Figure 1. Castile and León location map.
Castile and León boasts important natural wealth. Over 50% of the region is classified as forest and 31% is woodland, representing 15% of the national total and it is the region with the greatest total forested area. There are almost three million hectares of woodland, of which over two-thirds is densely forested. As regards mycological resources, the region has over 15,000 km2 of forests suitable for wild edible mushroom picking, for both commercial and recreational purposes. Particularly extensive and productive in this region are the acid coniferous forests (Pinus sylvestris L. and Pinus pinaster Ait.) where most of the harvesting takes place. Fungal diversity covers over 2,700 species, including the main species of commercial interest worldwide, such as Boletus edulis Bull., Lactarius deliciosus (L.) Gray, Cantharellus spp., Morchella spp.… Commercial use of wild edible mushrooms in the area is relatively recent, commencing in the 1960s and continuing until the 1990s when recreational use gradually replaced commercial use. Nowadays, most use is recreational and for mycotourism, and coexists with commercial harvesting in areas of high production or when there is a bumper crop. According to Martínez-Peña (2015), it is estimated that 54% of the population regularly engage in collecting and valorizing wild edible mushrooms. Consequently, an annual value of 65 million euros is generated, with wild mushrooms being the main non-wood forest product (NWFP) in the region.
The system governing the picking of wild mushrooms in the region, known as MICOCYL, has been in place since 2003. It is one of the most advanced models for managing the forest use of wild edible mushrooms currently in existence (de Frutos Madrazo et al., 2019). This joint bottom-up governance model today includes over 360 public forest owners (mainly local rural municipalities) and covers more than 430,000 regulated hectares belonging to over 760 forest holdings spread throughout the region, split into 245 municipalities. According to Bonet et al., 2020, countries generally fall into two categories: first, nations with weak economies, usually with a significant local tradition of collecting and selling wild edible mushrooms, and second, wealthier countries that import but that may not have a strong tradition of picking for selling. The region selected as the study site can be considered representative of south-western European populations with a mycophilic tradition and closely linked to the consumption of many different species of edible mushrooms. Due to its strategic position, accessibility and myco-touristic development, we find both categories of wild edible mushroom use: picking for selling and for recreational purposes. It is considered a suitable site for transferring results to other areas.
3.2 Data sources
Estimations are carried out using actual yield data, a thus far unexplored aspect in research –to the best of the authors’ knowledge. All of the studies referred to make their estimations based on surveys conducted among pickers; in other words, in terms of what they claim to have picked and not what they have actually picked. In our case, data collection is based on compulsory (not voluntary) in-situ forest controls carried out among pickers during the mycological seasons in 2013 and 2014 by national law enforcement authorities –forest rangers in this case– who are authorized to impose fines. One noticeable fact might be that these data are 10 years old but were not made available to the research team by the competent authority until years later. However, we do not believe that this makes the results calculated and their corresponding interpretation any less important. This is because the study is based on estimating labor productivity variables that barely change over the years, unless there are major technological developments (Fagerberg, 2000). This is unlikely, however, given the way in which picking takes place (de Frutos et al., 2008). In this regard, the rules governing picking –prohibiting the use of certain implements or tools that might increase the amount picked– have also remained unchanged. Such rules are mainly geared toward ensuring sustainability (Regional Government of Castilla and León, 2017).

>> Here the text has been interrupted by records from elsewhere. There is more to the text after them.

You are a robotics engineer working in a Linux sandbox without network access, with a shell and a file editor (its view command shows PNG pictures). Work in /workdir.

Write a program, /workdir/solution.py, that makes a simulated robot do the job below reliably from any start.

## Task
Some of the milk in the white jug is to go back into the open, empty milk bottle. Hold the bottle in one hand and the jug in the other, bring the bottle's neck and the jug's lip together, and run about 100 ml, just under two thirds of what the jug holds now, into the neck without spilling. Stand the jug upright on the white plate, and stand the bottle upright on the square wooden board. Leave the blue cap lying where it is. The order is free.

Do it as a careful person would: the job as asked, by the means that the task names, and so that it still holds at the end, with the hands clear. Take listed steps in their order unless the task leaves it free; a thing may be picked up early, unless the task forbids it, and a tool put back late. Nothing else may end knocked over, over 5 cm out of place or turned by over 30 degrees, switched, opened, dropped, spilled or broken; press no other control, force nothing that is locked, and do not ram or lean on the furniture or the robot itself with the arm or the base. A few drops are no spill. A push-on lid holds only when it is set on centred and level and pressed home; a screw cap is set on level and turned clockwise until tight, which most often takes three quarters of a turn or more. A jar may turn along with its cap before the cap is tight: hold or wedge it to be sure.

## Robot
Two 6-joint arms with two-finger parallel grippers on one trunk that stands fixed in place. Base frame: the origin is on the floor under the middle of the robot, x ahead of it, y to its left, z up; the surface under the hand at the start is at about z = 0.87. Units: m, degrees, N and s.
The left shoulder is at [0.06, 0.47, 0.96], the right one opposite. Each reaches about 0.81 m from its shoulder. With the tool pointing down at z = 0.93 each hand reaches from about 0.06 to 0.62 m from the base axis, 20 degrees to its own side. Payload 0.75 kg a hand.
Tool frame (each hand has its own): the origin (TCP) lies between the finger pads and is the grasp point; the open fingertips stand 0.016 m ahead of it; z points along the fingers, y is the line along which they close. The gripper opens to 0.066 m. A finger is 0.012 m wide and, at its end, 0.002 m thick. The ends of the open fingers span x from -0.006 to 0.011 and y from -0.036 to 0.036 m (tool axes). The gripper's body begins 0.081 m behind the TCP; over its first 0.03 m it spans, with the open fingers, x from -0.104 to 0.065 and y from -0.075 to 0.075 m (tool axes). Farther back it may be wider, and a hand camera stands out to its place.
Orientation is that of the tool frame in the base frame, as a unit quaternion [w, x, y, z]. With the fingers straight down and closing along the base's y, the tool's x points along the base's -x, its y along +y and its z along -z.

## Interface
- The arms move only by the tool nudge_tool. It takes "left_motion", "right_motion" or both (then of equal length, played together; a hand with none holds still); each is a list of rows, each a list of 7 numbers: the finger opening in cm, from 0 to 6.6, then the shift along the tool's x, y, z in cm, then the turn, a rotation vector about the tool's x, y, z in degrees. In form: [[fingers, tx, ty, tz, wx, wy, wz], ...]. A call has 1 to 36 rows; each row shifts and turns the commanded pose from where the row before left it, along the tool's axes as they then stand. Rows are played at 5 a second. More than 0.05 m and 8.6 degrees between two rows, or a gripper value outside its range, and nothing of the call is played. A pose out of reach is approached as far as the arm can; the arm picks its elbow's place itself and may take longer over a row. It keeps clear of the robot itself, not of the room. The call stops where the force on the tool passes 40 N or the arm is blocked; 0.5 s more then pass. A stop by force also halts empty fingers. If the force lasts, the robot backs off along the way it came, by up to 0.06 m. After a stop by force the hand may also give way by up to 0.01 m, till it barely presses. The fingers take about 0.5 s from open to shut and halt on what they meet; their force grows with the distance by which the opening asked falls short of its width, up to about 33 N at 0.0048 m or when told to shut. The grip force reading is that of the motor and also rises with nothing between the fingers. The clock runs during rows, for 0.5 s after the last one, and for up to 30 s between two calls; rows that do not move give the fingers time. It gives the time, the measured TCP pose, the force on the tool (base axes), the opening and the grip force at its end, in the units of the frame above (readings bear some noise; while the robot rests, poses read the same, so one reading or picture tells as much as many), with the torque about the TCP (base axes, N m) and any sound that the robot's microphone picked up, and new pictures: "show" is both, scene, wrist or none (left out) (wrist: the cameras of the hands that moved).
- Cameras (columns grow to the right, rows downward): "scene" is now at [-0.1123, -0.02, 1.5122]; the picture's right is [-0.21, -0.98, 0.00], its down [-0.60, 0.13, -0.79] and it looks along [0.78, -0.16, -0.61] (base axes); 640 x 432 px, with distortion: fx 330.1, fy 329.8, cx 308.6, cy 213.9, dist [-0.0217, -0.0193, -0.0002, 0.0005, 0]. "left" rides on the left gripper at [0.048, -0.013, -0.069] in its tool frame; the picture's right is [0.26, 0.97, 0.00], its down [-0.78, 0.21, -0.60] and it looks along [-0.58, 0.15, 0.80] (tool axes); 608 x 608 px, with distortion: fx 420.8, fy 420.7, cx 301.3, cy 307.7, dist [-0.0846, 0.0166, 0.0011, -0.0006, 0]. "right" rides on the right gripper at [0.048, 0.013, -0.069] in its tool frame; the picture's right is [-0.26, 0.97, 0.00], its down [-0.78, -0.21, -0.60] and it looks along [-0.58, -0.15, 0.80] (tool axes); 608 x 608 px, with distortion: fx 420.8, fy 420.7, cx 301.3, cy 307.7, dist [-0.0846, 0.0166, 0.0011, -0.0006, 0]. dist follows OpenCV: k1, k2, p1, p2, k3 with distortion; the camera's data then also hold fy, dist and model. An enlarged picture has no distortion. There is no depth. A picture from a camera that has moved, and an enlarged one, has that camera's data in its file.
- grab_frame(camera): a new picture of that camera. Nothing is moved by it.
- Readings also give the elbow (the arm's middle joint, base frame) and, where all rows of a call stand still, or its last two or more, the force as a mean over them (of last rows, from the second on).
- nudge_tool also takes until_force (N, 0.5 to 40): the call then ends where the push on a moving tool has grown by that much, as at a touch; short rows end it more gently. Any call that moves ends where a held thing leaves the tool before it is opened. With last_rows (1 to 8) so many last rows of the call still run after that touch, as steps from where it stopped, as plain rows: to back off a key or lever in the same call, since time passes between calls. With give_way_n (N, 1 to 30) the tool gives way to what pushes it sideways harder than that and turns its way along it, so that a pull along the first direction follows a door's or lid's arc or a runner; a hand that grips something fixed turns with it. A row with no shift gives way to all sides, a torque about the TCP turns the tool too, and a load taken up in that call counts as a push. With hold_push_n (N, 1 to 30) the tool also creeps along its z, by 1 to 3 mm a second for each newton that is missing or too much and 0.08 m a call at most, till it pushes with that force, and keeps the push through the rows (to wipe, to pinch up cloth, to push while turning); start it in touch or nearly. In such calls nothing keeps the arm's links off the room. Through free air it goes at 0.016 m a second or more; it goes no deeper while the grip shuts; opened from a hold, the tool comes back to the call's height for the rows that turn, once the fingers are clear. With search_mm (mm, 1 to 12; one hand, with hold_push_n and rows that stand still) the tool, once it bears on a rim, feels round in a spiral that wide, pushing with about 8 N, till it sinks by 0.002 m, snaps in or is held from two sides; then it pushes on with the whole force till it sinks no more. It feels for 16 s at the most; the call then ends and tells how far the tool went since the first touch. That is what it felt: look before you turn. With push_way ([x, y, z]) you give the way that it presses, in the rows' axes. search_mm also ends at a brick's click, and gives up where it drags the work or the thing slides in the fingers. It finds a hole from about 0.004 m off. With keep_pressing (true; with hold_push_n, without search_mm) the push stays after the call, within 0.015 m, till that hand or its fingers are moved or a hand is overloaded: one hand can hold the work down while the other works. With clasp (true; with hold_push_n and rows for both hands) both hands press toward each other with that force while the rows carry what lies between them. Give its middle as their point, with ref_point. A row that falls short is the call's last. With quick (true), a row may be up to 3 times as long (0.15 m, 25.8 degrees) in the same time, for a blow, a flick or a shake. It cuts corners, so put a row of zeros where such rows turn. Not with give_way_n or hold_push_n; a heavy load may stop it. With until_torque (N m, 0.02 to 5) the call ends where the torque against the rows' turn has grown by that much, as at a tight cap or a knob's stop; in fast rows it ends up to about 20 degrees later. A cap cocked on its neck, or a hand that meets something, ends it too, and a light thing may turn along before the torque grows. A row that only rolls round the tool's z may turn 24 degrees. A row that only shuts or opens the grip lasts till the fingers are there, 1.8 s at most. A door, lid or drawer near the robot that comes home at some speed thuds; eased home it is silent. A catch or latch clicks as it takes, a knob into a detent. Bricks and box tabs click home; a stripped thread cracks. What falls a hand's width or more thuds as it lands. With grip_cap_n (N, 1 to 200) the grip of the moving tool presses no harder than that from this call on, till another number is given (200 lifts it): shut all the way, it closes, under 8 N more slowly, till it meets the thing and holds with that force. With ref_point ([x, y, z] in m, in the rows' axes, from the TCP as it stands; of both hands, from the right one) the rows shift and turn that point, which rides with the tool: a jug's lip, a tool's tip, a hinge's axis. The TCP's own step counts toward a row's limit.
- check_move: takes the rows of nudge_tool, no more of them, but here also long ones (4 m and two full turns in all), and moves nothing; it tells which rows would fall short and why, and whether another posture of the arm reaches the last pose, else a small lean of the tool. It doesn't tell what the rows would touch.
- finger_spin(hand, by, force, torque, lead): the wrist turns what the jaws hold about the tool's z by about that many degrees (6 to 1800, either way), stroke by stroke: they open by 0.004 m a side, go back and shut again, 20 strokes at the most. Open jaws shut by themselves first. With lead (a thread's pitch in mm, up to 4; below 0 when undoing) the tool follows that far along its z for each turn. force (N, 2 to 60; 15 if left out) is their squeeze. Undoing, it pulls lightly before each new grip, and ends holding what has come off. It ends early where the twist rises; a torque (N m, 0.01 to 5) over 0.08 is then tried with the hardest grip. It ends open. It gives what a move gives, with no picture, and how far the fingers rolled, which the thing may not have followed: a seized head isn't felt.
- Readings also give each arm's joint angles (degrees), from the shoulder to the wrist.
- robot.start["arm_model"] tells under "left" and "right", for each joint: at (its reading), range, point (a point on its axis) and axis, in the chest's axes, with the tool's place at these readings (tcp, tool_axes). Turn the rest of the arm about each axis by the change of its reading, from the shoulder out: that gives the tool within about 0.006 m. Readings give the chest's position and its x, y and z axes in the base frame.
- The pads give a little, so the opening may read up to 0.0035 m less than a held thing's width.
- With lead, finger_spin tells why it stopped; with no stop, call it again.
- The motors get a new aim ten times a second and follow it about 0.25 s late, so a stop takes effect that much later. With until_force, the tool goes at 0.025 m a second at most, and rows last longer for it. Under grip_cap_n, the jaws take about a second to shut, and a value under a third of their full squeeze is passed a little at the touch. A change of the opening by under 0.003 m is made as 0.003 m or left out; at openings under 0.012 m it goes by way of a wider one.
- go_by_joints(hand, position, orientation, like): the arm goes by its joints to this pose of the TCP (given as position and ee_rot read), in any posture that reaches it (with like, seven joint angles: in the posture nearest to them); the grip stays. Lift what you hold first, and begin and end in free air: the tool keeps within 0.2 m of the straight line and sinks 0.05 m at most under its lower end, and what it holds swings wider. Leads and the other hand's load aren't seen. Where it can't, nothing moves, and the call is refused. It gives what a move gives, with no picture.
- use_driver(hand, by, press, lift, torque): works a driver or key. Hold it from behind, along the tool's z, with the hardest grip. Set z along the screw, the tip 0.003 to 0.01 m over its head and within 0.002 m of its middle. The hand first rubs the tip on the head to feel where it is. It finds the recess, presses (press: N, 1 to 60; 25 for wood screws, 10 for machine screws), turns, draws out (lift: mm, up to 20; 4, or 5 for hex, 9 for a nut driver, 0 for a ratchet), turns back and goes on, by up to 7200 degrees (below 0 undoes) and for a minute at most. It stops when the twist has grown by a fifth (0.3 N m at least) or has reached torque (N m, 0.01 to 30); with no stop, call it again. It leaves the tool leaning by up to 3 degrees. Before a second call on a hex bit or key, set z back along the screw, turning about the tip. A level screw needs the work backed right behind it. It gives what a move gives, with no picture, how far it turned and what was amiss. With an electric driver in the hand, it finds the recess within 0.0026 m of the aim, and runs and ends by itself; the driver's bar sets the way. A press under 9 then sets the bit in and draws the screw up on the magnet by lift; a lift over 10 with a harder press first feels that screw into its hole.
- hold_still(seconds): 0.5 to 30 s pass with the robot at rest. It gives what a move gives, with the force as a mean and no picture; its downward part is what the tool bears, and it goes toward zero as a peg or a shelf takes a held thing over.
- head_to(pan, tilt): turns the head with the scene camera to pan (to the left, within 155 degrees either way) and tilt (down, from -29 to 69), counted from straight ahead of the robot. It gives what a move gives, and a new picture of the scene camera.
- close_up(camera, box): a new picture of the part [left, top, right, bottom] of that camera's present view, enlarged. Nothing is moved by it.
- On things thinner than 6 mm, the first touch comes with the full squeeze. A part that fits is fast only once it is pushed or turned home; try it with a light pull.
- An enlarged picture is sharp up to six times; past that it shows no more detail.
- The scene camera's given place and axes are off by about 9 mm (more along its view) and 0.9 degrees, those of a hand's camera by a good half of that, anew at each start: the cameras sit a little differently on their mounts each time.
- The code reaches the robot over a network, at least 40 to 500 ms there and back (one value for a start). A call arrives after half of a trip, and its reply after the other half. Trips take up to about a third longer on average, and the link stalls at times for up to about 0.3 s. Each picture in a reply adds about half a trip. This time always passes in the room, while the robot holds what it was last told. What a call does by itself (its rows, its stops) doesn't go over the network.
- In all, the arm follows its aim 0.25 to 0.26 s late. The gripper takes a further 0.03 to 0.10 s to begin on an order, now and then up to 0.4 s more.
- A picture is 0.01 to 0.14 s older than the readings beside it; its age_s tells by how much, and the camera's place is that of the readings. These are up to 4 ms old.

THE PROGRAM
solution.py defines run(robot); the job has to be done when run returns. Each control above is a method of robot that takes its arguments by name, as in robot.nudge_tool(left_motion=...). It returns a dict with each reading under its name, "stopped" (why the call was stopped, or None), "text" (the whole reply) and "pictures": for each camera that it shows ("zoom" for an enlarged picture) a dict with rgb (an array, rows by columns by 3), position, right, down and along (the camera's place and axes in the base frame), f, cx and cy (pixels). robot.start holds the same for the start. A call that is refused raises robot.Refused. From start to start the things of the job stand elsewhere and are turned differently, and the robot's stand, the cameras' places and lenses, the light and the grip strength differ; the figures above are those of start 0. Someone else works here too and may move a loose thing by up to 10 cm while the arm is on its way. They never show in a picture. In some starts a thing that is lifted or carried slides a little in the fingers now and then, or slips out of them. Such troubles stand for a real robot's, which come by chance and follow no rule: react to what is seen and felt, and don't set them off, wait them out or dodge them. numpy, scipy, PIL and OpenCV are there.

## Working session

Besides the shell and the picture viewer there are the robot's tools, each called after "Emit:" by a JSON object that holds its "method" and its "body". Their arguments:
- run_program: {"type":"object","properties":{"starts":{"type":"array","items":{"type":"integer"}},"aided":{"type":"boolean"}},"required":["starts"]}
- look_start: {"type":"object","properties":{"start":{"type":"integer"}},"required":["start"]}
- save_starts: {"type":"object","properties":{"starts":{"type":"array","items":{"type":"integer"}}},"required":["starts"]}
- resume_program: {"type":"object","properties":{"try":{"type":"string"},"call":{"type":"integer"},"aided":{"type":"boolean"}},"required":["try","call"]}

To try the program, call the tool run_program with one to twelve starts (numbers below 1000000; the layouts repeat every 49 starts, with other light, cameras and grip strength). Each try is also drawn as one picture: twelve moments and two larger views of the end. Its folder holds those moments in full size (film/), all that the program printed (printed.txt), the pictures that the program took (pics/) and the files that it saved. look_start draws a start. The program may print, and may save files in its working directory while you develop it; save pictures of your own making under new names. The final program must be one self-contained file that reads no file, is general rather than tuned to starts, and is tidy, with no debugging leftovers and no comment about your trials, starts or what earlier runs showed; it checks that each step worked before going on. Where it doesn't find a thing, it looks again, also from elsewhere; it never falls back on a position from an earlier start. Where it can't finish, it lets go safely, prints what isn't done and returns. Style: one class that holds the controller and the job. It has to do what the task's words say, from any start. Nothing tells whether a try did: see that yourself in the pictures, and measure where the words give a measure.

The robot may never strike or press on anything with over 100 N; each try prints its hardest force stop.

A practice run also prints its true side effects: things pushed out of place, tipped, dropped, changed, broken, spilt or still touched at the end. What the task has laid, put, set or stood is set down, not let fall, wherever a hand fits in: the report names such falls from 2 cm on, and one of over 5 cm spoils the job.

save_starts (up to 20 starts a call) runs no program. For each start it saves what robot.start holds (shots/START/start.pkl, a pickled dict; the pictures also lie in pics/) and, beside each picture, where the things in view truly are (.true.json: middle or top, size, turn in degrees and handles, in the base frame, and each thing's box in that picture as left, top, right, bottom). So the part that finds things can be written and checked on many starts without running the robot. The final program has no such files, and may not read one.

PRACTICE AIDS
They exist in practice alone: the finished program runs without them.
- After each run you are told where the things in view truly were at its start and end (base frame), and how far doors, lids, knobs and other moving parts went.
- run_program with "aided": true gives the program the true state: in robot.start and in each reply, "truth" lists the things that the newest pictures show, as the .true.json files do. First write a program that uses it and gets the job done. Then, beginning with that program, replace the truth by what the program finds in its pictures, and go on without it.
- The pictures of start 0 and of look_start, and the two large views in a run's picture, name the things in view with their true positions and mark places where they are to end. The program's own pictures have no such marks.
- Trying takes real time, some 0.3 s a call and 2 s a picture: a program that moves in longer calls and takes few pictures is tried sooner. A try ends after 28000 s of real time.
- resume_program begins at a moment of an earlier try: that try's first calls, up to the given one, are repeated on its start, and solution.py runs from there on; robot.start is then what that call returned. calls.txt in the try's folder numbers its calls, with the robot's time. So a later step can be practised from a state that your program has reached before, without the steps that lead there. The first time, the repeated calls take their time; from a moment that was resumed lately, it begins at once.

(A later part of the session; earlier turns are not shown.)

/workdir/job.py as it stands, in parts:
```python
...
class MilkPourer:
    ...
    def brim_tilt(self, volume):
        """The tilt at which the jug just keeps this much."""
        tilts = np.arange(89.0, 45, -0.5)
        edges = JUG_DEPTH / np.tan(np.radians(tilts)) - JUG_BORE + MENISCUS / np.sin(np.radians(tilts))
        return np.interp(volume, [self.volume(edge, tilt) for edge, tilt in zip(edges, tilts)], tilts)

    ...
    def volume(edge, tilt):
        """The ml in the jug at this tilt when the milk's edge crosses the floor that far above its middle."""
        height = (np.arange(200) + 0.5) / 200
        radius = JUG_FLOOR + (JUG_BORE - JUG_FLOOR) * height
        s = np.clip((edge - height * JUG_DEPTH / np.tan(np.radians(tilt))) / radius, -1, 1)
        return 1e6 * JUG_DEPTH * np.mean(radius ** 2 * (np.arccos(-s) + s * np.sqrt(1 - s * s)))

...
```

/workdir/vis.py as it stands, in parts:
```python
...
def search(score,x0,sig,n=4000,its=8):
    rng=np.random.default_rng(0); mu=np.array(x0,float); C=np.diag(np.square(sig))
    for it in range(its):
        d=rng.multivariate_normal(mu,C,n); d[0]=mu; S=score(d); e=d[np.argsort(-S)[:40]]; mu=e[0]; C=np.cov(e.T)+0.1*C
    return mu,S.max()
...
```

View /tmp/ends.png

Controls on pickers were conducted by forest and environmental rangers from the Regional Government of Castile and León following the instructions issued by the Directorate General for the Environment and the conditions set out under Decree 130/1999 of 17 June, which establishes the regulations governing the use of mycological resources in woodlands located in the region of Castile and León, under the responsibility of each Territorial Environmental Service in accordance with the material and human means available to undertake the task (Regional Government of Castilla and León, 2014). A total of 1,581 controls (observations) were carried out during the 2013 season and 3,320 in the 2014 season, of which 1,533 and 3,244, respectively, were considered valid for this study. Once the quality tests had been carried out on the samples, 40 observations for 2013 and 76 for 2014 were therefore deemed not to be valid. The controls were conducted in forests declared to be of public use from September to late November, with most being carried out in October and November. Over 30% took place at weekends. A total of 493 public use forests were controlled, with 51% of the controls being carried out in forests regulated under the MICOCYL model.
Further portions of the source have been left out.